2. The transformer as claimed in claim 1, wherein out of the plurality of secondary windings, part of the plurality of secondary windings having fewer number of turns are wound in the multifilar winding pattern with a primary winding in a single layer and remaining part of the plurality of secondary windings are wound with the bank winding pattern in subsequent layers.

3. The transformer as claimed in claim 2, wherein the multifilar winding pattern is wrapped over by a high voltage insulation tape wherein the high voltage insulation tape is configured to maintain a uniform surface.

4. The transformer as claimed in claim 1, wherein the plurality of secondary windings are wound with the high voltage wires.

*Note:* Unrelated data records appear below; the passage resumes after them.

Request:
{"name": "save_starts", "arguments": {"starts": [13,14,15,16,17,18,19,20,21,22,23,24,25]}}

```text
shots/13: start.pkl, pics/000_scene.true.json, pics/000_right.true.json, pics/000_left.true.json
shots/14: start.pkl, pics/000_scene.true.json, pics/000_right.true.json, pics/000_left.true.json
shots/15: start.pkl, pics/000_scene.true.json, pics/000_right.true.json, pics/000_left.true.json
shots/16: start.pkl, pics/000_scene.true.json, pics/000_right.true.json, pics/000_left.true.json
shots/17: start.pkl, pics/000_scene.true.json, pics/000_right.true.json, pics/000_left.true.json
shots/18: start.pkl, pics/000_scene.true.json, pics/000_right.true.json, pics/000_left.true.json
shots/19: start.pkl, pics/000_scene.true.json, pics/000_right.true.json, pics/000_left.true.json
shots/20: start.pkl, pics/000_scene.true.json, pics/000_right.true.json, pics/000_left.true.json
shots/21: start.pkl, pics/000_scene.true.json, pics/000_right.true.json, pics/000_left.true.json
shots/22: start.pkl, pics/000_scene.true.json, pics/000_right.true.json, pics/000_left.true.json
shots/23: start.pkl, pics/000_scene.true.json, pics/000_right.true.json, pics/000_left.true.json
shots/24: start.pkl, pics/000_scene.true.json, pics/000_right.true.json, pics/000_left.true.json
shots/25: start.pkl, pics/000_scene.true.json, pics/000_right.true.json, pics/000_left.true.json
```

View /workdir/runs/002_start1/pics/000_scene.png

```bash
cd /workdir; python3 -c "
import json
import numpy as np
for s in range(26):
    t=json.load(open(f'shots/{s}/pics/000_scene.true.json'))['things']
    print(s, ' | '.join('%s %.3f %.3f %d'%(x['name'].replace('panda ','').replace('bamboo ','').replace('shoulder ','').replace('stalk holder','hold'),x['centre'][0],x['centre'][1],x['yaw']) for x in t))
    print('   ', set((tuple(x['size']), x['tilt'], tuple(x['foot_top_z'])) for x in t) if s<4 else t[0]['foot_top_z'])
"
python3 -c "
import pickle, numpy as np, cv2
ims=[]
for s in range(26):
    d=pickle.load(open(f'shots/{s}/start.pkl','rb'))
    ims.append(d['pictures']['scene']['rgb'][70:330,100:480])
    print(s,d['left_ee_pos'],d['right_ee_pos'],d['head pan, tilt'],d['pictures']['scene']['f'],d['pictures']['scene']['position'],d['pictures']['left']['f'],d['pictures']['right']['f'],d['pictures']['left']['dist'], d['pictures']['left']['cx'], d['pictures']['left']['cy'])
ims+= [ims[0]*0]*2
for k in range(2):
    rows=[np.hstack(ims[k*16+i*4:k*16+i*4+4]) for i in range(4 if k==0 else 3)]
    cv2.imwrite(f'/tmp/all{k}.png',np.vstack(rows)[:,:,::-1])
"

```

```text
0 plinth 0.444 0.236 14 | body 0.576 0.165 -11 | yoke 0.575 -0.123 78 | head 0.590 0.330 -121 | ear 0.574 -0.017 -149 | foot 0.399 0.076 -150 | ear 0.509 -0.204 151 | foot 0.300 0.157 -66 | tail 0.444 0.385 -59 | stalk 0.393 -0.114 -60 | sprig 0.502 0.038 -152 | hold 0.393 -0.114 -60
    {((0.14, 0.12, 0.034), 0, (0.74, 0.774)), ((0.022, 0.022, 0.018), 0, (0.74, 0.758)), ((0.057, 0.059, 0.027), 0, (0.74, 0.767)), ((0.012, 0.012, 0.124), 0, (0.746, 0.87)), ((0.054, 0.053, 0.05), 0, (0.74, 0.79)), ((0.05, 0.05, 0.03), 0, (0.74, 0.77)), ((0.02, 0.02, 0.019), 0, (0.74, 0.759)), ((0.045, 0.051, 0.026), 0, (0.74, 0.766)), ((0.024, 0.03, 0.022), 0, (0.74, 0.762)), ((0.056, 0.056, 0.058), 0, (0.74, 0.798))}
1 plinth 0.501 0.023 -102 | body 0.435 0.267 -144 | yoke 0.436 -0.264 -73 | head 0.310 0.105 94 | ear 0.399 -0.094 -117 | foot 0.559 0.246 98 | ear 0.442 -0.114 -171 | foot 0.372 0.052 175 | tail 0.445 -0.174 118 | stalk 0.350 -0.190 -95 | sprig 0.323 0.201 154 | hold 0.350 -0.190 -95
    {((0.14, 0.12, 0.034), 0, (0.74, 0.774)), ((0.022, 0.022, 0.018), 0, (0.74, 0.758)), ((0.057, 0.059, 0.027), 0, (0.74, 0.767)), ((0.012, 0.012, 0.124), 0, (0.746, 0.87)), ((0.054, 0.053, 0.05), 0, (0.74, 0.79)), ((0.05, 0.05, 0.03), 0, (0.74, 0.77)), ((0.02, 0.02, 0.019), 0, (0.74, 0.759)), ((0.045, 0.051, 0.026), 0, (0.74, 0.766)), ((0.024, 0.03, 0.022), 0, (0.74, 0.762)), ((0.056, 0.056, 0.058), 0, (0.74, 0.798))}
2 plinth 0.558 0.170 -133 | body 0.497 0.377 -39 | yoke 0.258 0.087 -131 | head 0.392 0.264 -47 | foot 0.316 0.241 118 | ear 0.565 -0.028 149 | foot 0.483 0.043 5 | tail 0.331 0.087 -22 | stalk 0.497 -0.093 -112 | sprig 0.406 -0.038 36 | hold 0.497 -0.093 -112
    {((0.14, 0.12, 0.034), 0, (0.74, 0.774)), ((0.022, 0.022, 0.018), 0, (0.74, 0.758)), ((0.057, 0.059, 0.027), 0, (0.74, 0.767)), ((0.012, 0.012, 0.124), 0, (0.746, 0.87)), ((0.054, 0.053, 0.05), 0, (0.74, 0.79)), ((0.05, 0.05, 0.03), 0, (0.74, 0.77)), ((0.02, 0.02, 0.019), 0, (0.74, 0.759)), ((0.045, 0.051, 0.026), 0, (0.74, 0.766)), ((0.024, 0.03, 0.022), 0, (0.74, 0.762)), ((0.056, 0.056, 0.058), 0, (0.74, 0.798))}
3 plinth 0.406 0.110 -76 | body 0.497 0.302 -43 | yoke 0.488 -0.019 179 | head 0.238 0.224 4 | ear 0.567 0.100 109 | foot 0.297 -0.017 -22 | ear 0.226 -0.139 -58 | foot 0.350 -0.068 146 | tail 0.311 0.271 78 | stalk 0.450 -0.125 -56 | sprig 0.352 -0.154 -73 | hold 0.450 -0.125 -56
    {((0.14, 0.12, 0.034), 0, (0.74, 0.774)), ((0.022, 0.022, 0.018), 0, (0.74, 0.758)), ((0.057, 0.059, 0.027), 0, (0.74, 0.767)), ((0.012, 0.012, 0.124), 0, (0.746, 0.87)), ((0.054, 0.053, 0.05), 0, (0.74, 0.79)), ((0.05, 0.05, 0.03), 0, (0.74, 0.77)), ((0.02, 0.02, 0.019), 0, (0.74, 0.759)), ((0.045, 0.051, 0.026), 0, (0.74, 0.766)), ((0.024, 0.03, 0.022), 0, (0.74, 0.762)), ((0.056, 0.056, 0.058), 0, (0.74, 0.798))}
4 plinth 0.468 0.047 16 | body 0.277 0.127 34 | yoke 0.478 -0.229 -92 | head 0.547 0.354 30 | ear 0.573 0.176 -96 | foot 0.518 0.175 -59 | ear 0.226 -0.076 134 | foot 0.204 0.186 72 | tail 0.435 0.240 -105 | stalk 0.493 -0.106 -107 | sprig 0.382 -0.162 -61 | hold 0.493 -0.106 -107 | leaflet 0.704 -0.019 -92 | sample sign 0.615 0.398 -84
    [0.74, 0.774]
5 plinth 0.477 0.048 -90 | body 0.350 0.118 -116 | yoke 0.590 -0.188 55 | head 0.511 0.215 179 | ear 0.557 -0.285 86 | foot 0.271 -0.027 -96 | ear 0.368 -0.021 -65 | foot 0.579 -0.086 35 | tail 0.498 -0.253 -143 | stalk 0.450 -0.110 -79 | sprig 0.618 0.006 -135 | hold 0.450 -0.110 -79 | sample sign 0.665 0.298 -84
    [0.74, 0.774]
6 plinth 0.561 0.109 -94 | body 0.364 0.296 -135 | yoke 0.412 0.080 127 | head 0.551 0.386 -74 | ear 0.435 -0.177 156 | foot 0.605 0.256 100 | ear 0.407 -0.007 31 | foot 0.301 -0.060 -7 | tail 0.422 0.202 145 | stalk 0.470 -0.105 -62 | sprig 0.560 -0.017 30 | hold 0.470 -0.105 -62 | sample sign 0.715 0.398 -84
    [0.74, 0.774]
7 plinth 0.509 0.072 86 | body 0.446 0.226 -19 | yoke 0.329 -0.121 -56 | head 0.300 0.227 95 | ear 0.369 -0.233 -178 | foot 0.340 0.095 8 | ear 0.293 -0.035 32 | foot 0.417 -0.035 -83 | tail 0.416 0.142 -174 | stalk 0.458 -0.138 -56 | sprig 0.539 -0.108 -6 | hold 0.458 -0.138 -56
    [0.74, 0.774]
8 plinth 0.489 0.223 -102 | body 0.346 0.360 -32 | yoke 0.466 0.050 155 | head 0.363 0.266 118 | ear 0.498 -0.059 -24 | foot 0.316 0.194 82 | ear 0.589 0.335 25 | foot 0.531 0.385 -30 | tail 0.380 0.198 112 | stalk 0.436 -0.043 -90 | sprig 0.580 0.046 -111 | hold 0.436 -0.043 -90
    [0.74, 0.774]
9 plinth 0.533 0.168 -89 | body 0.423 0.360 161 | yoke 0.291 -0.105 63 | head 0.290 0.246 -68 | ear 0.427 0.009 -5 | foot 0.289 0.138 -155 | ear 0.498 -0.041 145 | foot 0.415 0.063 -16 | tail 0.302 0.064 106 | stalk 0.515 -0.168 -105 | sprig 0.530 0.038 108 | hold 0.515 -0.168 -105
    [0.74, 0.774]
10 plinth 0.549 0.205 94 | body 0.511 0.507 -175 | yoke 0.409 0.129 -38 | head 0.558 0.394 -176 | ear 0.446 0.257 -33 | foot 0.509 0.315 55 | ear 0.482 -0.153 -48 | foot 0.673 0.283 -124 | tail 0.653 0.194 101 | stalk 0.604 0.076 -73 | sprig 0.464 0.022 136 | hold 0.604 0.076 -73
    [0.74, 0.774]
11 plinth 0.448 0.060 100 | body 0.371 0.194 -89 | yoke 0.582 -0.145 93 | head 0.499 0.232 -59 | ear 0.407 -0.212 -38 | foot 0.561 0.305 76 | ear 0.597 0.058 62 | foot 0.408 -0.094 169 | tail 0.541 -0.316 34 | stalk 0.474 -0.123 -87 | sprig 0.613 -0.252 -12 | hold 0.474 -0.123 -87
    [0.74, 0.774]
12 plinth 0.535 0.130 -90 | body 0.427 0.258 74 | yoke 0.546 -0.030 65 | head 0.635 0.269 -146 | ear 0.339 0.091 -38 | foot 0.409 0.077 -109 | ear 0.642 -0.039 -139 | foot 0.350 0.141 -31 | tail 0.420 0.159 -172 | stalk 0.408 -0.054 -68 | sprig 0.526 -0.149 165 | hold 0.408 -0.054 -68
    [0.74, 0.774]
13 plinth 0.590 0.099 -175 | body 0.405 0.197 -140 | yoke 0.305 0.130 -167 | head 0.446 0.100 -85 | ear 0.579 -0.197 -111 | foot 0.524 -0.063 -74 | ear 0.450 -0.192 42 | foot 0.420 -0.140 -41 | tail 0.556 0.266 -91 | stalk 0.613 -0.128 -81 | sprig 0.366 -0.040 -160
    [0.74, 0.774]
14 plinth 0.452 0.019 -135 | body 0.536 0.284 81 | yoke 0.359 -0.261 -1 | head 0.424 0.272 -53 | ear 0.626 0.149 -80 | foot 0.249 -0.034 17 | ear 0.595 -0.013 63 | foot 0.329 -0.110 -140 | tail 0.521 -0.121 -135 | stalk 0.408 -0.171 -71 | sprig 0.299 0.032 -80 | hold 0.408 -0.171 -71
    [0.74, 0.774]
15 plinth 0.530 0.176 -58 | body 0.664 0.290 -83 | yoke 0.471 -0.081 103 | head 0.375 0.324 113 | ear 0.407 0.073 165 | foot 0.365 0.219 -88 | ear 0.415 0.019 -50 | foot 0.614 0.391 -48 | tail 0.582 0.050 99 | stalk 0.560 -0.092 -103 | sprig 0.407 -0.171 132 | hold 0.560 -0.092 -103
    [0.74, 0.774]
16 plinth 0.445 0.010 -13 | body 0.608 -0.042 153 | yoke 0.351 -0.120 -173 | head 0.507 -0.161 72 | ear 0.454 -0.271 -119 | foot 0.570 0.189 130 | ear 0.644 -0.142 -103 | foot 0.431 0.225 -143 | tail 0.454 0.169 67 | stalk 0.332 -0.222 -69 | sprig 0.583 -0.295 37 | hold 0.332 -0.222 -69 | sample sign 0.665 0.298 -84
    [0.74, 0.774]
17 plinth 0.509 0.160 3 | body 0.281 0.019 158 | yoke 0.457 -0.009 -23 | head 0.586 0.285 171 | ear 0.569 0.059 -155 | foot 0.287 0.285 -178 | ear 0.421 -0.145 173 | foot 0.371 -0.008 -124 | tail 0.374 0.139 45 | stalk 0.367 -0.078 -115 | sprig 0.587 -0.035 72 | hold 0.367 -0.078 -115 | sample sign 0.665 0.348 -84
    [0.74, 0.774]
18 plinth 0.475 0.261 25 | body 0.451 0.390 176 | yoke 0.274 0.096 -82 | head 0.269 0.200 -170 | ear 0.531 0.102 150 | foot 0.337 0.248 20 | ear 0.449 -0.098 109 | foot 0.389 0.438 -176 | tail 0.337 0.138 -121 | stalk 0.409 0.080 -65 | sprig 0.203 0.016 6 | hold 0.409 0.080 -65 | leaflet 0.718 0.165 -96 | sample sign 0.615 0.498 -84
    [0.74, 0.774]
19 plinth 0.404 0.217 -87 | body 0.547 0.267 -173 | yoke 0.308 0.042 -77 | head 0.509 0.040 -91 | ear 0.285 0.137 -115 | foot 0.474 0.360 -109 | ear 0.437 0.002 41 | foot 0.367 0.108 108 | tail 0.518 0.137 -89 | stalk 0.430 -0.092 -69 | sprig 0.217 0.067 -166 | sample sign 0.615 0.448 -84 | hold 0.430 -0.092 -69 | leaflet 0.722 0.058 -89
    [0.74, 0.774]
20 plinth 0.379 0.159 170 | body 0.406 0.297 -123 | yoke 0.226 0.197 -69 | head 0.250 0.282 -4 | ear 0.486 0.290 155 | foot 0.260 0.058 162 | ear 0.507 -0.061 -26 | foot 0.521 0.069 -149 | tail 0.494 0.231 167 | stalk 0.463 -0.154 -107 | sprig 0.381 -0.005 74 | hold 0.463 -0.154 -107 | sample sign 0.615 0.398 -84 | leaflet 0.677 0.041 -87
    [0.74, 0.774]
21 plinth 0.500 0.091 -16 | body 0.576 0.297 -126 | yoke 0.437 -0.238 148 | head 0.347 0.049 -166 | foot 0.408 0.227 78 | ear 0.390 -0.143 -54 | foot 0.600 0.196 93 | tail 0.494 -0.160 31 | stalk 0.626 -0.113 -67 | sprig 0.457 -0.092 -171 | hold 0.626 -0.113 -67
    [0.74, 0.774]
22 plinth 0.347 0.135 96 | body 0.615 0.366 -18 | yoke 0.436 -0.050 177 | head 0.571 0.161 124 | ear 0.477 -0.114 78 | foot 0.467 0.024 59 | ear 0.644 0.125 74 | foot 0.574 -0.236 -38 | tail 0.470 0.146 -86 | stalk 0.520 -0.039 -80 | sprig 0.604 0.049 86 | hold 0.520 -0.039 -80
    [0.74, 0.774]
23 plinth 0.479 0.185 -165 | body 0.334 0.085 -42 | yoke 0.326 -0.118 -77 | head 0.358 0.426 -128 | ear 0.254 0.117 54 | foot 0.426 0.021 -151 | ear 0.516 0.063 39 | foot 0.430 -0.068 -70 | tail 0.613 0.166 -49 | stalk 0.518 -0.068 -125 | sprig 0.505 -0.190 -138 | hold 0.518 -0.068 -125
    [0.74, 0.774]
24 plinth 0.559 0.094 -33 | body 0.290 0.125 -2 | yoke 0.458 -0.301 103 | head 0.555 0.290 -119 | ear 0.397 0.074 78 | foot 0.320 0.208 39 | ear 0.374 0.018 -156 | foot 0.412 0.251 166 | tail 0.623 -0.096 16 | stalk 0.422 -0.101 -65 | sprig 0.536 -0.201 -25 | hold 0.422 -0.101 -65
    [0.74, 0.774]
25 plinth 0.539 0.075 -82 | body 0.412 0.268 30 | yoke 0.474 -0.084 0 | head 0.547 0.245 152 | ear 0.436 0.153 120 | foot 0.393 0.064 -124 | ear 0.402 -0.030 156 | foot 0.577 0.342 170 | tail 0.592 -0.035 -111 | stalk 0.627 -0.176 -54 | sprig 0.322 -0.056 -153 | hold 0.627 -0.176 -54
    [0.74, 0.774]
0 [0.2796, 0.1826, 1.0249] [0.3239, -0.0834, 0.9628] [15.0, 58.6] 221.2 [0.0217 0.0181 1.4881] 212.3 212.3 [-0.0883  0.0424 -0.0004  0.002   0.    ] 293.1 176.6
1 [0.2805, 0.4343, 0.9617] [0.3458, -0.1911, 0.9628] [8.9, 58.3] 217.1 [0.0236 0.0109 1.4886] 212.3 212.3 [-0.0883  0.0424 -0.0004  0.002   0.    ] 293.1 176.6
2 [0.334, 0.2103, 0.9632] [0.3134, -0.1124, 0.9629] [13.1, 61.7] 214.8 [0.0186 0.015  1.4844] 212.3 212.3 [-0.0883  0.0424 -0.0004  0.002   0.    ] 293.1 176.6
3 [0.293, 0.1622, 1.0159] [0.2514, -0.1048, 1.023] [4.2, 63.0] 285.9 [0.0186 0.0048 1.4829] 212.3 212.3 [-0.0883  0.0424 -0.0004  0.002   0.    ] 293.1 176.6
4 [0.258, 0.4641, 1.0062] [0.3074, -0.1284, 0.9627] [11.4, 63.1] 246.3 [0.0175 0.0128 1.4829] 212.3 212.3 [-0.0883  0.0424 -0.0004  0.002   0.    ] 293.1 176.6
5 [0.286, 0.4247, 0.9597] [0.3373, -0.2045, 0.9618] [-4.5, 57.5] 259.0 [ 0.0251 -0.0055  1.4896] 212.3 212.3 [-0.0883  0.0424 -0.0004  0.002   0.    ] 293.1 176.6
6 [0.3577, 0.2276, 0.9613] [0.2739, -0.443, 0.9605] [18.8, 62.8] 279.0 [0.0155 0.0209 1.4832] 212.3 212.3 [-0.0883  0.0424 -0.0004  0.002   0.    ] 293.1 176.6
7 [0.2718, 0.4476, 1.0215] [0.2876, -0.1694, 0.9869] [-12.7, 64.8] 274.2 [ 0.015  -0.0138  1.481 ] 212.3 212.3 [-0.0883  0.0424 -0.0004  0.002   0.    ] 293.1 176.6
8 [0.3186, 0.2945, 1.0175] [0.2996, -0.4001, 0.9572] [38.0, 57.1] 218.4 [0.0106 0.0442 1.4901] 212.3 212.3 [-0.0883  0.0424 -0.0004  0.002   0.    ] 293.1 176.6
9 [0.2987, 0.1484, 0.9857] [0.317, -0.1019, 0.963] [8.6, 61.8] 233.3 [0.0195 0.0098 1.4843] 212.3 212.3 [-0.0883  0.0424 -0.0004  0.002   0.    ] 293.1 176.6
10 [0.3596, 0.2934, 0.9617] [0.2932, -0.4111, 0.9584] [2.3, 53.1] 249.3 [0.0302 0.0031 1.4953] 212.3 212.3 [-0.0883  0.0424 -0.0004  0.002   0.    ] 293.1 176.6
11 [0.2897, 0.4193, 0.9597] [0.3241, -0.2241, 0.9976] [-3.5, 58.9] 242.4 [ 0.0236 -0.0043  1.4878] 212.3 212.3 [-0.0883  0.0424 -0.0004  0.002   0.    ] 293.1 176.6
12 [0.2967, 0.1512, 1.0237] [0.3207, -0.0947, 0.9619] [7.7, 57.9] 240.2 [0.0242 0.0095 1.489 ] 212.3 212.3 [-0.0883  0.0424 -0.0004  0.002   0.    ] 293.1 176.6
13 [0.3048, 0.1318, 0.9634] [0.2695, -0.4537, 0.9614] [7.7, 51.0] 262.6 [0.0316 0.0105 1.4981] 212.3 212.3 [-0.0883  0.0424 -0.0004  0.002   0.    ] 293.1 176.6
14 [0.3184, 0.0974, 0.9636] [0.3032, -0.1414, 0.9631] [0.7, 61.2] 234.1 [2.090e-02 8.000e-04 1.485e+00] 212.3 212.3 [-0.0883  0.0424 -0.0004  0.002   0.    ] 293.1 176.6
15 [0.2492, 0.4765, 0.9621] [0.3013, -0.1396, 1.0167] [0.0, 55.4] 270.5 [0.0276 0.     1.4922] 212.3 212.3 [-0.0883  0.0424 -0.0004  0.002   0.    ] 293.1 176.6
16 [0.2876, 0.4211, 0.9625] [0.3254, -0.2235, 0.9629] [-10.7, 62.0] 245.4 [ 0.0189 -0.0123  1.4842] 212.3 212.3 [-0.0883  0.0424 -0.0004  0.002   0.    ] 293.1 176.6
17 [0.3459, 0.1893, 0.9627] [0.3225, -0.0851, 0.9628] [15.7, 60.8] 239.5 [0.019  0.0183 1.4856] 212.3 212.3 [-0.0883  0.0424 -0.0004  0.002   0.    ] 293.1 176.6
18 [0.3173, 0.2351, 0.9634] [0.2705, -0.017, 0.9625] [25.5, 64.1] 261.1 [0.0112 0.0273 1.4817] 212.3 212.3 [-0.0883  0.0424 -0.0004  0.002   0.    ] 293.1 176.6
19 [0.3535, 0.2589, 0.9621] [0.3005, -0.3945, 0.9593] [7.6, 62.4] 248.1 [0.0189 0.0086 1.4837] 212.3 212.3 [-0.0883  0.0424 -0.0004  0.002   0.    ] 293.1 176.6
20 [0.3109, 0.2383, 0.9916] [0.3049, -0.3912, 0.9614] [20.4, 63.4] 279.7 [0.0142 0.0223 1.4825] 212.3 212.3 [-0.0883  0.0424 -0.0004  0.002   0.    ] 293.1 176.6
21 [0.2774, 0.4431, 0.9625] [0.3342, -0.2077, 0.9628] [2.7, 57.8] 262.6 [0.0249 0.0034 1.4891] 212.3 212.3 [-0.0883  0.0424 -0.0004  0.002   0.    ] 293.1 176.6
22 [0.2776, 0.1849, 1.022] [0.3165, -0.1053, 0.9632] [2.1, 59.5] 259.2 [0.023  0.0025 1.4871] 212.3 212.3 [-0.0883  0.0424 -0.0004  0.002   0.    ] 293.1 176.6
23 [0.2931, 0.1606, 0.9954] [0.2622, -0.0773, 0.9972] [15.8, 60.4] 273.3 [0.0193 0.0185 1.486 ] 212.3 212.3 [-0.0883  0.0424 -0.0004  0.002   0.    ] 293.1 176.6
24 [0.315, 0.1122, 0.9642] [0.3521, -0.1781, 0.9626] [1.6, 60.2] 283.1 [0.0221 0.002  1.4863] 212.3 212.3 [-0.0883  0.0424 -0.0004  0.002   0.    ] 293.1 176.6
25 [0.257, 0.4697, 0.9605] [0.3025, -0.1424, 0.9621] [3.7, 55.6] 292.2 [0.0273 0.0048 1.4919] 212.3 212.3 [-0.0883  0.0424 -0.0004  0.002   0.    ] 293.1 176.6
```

5. The transformer as claimed in claim 1, wherein the plurality of secondary windings wound in the multifilar winding pattern is configured to achieve good coupling.

6. The transformer as claimed in claim 1, wherein the combination of the bank winding pattern and the multifilar winding pattern is configured to achieve reduced parasitic.

7. The transformer as claimed in claim 1, wherein the core of closed geometry is configured to achieve reduced EMI radiation.

8. The transformer as claimed in claim 1, wherein the plurality of high voltage wires is configured to achieve high voltage isolation.

9. The transformer as claimed in claim 8, wherein the high voltage isolation is achieved up to 25 kilo volt.

10. The transformer as claimed in claim 1, wherein the transformer is realized with a winding capacitance of less than 1nF and leakage inductance of less than 1.8% of a primary magnetizing inductance.